Satire
Gentrification

O'Leary vs. Musk Comes to Wedding: New Café Promises a “Better Investment Than X,” Delivers Only Aerodynamics

After Ryanair’s CEO mocked Elon Musk’s platform, local entrepreneurs decided the real money is in low-cost outrage—with optional legroom and mandatory self-checkout guilt.

By Maxine Solder

Industry Cosplay & Trade Delusion Correspondent

O'Leary vs. Musk Comes to Wedding: New Café Promises a “Better Investment Than X,” Delivers Only Aerodynamics
A newly opened café in Wedding sells “priority seating” while regulars stand around clutching laptops like carry-on luggage.

Wedding has always been a place where people argue loudly in public and then pretend they weren’t arguing. But now, thanks to a headline about Ryanair boss Michael O’Leary swatting at Elon Musk during a press conference—calling Ryanair a “better investment than X”—our neighborhood has found its newest growth sector: discount discourse.

The new business model: budget airlines, but for personalities

A pop-up café near the U-Bahn entrance (the one that smells like wet dog and ambition) is pitching itself to investors as “Ryanair, but for community.” You walk in thinking you bought a simple coffee. Three minutes later you’ve been upsold:

  • “Basic Espresso” (no chair, you squat near a plant)
  • “Priority Seating” (a chair, but it wobbles with conviction)
  • “Extra Emotional Baggage” (someone explains late capitalism to you, slowly)
  • “Cabin Bag Policy” (you can bring your laptop, but only if it’s covered in stickers that say you hate laptops)

The owner—an expat with the brittle confidence of a TED Talk—explained the concept like it was Aristotle discovering dynamic pricing.

“People want authenticity,” he said, while charging €2.50 for oat milk and another €2.50 for eye contact.

Old Wedding watches, New Wedding monetizes

Across the street, a Turkish family-run bakery that’s been here longer than most of the newcomers’ relationships continues doing a radical thing: selling actual food to actual people. Meanwhile the café next door is selling a feeling—specifically, the feeling that you’re morally superior for choosing the cheaper option.

A longtime resident told me the neighborhood is becoming “a museum where the exhibits are our rent contracts.”

That’s when a freelancer in a puffer jacket interrupted to announce: “O’Leary is right. Ryanair is a better investment than X.”

He said this like it was a penetrating insight, not the kind of statement you make when you’ve confused the stock market with your personality.

“Better investment than X”: Wedding tries it as a pickup line

Within 24 hours, “better investment than X” spread through Wedding like mold in an Altbau bathroom.

People used it at:

  • networking events (“My startup is a better investment than X—mostly because it has a product.”)
  • house parties (“I’m a better investment than X—because I respond to messages.”)
  • tenant meetings (“This renovation is a better investment than X—because at least it’s openly hostile.”)
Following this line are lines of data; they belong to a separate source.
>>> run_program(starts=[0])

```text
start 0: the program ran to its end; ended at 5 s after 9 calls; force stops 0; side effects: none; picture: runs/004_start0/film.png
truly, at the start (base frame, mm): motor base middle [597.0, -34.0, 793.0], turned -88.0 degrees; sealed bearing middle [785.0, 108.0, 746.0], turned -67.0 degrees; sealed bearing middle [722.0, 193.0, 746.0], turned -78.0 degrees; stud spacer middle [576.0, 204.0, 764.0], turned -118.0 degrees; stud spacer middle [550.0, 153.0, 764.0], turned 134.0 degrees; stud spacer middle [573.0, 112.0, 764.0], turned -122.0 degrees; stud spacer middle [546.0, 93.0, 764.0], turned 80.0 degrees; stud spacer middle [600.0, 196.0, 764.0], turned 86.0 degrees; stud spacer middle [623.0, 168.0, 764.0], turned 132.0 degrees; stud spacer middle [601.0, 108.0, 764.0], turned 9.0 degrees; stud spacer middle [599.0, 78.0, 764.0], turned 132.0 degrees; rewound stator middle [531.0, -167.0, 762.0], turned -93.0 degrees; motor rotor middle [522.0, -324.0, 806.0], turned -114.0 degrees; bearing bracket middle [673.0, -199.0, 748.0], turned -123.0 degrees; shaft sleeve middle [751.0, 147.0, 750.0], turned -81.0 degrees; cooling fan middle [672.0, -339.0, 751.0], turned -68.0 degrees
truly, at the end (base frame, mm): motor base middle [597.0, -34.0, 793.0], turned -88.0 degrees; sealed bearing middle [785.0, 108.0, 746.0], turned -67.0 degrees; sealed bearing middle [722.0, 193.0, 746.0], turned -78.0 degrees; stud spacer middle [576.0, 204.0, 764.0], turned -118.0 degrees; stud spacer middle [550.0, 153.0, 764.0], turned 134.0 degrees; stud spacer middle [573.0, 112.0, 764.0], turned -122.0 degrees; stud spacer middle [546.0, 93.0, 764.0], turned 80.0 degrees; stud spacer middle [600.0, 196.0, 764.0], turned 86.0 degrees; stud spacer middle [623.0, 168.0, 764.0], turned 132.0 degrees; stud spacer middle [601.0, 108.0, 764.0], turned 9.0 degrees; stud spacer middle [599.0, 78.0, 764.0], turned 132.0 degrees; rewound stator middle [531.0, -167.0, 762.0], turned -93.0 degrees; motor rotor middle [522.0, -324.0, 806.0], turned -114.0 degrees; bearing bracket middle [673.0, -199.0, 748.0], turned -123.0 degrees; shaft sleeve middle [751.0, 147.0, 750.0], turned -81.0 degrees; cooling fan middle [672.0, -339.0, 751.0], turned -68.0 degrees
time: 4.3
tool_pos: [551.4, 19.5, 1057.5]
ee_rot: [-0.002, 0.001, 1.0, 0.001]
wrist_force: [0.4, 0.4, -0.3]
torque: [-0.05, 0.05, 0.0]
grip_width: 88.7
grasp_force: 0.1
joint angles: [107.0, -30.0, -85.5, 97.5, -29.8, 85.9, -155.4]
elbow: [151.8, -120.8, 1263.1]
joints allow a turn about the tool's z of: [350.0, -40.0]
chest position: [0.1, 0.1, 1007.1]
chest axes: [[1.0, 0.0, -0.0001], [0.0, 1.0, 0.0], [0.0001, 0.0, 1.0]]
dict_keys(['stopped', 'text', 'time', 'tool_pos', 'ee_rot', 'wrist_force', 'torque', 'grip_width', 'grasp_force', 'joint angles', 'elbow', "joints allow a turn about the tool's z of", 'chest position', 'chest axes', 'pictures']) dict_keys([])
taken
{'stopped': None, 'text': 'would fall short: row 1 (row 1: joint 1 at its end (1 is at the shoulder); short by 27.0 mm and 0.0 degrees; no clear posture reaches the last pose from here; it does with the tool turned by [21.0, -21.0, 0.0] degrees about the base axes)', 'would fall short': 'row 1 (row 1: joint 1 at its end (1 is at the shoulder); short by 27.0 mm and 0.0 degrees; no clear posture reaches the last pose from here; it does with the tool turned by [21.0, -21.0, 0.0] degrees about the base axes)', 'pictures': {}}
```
It’s become the neighborhood’s new foreplay: a little financial humiliation, a little public posturing, and then everyone goes home alone to refresh their rental search.

Ryanair logic meets Berlin reality: the hidden fees are the point

O’Leary’s whole thing is honesty through cruelty: everything is cheap until you try to live like a human. That’s basically gentrification in a trench coat.

In Wedding, the hidden fees look like this:

  1. Rent is “affordable” until the landlord discovers you own books.
  2. The apartment is “renovated” until you realize the kitchen is decorative.
  3. The café is “community” until you try to sit longer than 17 minutes.

People complain, but they keep paying, because Berlin has trained everyone to accept stiff resistance as a kind of intimacy.

A brief intellectual moment, before the bill arrives

Walter Benjamin wrote about the city as a space of shocks and fragments; Wedding has improved the concept by adding contactless payment and a loyalty card for disappointment. It’s flânerie, but with a minimum spend.

And like any good Baudrillard simulation, the argument isn’t about Ryanair or X anymore—it’s about the sign of being the sort of person who has opinions about Ryanair and X.

Which is, tragically, a growing demographic.

The forecast: turbulence with a chance of self-branding

By the end of the week, the café plans to introduce “Premium Outrage,” a subscription tier where your anger gets seated first and your empathy gets checked at the gate.

Meanwhile, old Wedding will keep doing what it’s always done: living, adapting, and watching newcomers pay extra for the privilege of pretending they invented the neighborhood.

If Ryanair is a better investment than X, then Wedding has achieved the ultimate low-cost miracle: turning public life into a boarding process where everyone is stressed, nobody sits together, and somehow you still end up paying more than you meant to.